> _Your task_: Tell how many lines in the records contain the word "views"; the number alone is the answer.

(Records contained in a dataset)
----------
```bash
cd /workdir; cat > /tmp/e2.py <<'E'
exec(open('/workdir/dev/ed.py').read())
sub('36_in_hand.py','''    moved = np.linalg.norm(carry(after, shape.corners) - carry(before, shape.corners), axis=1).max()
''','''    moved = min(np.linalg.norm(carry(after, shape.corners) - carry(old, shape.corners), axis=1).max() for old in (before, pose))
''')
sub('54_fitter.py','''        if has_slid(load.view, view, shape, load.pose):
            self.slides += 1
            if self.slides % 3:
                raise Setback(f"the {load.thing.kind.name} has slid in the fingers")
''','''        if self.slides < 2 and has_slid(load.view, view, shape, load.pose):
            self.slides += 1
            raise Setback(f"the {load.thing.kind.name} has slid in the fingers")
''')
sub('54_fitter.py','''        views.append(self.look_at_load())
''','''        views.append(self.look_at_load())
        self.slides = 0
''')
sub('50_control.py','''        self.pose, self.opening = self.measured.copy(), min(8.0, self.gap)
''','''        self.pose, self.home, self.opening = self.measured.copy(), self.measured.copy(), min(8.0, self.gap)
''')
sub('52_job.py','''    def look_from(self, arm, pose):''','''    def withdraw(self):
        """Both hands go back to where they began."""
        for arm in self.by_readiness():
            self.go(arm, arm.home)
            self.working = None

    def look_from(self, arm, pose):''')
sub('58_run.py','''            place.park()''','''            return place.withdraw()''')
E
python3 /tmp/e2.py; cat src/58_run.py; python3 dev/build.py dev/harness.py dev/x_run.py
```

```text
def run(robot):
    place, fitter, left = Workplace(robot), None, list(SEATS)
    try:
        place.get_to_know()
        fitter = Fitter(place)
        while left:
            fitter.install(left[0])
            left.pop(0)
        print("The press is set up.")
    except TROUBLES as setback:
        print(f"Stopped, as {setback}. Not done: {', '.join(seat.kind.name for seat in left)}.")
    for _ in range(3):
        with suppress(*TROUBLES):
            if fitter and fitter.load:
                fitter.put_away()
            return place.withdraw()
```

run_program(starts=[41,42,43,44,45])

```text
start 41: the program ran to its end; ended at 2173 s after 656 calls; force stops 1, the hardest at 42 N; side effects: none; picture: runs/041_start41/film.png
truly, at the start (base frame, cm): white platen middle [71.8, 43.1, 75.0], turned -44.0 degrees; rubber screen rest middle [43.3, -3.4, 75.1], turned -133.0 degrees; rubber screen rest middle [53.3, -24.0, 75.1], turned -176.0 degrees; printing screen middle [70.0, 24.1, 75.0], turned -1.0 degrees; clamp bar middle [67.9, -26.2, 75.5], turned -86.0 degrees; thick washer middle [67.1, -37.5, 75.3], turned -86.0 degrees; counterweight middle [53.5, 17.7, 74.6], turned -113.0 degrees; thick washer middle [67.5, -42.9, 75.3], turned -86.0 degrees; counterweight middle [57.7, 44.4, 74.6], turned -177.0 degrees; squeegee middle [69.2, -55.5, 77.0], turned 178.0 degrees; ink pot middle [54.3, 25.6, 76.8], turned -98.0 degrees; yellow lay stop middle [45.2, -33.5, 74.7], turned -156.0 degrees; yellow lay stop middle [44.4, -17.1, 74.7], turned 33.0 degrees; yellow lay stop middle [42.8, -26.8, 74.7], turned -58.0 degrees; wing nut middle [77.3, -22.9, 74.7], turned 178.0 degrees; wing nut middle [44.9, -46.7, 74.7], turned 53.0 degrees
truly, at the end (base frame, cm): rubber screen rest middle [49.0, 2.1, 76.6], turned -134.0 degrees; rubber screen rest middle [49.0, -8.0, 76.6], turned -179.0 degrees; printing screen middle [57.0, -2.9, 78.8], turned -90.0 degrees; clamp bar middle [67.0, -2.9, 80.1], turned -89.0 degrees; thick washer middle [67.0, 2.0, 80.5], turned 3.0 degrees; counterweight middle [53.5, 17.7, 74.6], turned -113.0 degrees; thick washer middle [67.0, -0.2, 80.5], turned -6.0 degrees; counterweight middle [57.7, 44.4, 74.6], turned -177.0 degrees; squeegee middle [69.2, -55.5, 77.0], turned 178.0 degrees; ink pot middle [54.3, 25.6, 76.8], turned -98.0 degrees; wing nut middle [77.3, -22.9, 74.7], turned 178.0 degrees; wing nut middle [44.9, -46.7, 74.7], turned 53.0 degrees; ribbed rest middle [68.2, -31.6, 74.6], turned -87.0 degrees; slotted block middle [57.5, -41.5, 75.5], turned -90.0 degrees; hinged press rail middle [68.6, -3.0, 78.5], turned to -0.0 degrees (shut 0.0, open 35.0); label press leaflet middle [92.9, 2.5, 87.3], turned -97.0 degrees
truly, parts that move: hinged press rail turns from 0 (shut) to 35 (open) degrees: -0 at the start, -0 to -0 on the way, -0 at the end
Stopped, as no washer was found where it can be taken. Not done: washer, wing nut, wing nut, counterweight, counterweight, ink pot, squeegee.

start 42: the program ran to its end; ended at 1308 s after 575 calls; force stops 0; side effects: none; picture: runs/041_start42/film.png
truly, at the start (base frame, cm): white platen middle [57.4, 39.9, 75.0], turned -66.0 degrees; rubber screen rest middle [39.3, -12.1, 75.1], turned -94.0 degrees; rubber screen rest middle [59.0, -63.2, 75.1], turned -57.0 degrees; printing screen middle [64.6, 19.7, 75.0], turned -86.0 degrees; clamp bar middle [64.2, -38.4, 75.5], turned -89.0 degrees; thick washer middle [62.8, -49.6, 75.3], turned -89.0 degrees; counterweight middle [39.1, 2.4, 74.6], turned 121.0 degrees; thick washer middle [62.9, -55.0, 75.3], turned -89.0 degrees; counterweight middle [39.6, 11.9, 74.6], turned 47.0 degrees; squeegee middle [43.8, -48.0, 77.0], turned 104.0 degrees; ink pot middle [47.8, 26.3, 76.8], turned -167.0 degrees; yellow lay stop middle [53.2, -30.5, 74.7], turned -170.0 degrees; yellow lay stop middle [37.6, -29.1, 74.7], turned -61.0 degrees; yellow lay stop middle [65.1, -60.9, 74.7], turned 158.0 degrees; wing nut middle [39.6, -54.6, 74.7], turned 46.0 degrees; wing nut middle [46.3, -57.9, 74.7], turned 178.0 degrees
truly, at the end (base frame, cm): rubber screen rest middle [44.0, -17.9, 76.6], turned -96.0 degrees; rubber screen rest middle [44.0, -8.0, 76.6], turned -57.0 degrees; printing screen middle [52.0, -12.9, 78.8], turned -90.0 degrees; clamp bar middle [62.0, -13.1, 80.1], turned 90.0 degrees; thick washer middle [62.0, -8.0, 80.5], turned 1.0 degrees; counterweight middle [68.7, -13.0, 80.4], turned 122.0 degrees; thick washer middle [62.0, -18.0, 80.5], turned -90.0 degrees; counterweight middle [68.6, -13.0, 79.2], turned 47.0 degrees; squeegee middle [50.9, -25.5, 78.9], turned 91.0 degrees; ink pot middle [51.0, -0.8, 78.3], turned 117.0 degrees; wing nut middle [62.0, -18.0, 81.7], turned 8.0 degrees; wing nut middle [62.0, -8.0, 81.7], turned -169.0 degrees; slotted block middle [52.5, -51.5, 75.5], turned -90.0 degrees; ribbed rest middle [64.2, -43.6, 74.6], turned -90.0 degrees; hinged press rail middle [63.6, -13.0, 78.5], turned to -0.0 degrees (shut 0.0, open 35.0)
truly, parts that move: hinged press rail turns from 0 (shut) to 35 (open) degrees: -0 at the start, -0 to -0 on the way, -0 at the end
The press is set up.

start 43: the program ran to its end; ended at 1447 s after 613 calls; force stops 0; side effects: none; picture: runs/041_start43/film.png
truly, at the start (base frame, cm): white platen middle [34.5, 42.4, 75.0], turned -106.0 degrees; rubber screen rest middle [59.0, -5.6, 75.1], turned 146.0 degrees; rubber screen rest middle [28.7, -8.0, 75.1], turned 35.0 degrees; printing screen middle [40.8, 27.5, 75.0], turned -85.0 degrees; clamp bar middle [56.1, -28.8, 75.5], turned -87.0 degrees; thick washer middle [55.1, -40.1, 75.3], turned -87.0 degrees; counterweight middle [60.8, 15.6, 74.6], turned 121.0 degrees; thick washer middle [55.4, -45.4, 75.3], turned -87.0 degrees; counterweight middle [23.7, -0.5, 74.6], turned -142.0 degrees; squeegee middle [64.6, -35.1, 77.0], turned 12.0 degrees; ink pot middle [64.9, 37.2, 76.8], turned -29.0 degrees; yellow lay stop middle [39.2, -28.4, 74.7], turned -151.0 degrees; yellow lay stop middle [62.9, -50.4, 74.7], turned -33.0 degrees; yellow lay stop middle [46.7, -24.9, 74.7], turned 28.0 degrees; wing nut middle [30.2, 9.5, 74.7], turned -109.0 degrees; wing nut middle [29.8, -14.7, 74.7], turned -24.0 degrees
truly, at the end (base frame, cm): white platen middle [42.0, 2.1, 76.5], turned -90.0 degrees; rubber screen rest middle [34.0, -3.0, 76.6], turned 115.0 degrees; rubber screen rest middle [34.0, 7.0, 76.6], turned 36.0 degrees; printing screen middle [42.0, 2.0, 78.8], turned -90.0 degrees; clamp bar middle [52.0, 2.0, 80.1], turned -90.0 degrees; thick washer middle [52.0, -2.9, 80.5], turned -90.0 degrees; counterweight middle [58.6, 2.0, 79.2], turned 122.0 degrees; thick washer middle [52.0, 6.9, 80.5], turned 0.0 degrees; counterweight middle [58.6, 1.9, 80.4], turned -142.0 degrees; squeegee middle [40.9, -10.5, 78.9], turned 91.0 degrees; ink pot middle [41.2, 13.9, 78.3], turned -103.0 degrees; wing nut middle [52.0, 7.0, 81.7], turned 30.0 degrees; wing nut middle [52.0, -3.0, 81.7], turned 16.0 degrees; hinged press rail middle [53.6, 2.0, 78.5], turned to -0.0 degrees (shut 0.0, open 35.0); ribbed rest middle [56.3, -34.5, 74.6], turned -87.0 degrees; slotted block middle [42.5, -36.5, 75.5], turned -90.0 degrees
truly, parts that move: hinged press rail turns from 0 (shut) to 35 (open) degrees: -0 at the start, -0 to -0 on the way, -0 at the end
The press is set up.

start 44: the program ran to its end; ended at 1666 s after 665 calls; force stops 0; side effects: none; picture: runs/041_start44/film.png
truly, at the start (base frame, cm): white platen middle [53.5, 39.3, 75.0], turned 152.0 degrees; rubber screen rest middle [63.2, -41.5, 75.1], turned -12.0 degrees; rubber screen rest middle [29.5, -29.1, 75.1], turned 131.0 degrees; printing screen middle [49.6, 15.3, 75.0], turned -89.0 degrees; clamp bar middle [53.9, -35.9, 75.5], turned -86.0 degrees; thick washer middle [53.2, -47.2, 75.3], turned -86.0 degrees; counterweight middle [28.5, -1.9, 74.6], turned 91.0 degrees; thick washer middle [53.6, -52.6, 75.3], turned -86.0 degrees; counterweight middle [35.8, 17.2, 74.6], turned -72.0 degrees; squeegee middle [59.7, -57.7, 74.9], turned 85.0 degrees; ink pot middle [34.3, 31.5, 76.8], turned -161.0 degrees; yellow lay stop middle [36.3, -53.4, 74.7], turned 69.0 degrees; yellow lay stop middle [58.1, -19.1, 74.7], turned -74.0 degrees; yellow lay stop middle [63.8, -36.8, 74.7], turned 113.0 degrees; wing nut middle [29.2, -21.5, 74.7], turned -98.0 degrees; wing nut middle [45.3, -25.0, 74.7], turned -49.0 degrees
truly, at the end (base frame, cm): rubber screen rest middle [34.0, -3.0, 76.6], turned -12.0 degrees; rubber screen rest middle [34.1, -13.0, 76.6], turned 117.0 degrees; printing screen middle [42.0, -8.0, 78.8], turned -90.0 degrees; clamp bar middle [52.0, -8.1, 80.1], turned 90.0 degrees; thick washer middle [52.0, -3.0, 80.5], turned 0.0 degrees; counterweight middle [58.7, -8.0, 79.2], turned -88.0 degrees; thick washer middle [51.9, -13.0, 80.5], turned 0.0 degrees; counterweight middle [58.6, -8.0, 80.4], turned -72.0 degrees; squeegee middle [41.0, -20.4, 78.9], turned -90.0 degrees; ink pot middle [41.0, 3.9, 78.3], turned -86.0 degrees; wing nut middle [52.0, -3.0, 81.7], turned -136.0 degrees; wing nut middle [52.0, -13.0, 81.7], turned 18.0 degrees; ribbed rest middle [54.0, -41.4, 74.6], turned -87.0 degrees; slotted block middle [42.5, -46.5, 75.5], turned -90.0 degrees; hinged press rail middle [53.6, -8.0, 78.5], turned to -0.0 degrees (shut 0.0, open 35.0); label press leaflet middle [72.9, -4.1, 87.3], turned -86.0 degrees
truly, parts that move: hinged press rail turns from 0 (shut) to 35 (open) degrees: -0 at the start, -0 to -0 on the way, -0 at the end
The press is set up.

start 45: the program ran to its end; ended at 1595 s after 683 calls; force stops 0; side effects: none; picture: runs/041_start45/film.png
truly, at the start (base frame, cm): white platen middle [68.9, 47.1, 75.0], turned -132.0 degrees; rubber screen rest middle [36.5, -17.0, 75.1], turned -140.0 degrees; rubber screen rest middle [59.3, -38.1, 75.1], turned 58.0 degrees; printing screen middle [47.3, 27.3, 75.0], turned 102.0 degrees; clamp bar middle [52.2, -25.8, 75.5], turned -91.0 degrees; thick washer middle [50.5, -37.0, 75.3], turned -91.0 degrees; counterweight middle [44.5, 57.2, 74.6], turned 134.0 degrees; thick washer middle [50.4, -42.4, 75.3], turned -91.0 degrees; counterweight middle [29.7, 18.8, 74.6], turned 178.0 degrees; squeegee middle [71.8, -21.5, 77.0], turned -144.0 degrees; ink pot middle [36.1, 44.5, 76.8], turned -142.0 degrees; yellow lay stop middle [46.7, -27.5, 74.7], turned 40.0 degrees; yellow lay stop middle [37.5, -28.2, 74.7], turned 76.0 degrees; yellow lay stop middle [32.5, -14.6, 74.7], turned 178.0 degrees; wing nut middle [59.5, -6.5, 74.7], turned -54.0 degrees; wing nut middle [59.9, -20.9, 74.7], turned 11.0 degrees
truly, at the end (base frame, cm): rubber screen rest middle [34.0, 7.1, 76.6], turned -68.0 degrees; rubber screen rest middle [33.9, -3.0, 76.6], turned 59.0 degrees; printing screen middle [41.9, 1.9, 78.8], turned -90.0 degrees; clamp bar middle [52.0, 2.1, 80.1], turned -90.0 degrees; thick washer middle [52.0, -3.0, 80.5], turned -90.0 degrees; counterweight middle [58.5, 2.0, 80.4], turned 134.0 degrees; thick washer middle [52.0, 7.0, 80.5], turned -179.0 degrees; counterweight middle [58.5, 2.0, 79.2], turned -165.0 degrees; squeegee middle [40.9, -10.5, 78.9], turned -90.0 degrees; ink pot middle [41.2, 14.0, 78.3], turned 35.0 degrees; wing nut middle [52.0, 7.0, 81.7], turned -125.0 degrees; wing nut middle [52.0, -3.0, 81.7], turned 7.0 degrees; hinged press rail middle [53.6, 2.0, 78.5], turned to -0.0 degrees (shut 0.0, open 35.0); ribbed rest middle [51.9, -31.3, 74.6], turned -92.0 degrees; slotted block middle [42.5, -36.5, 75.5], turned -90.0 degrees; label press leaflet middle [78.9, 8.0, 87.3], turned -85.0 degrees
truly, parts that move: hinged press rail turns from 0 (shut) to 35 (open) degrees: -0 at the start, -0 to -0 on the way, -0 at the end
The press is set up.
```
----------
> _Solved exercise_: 2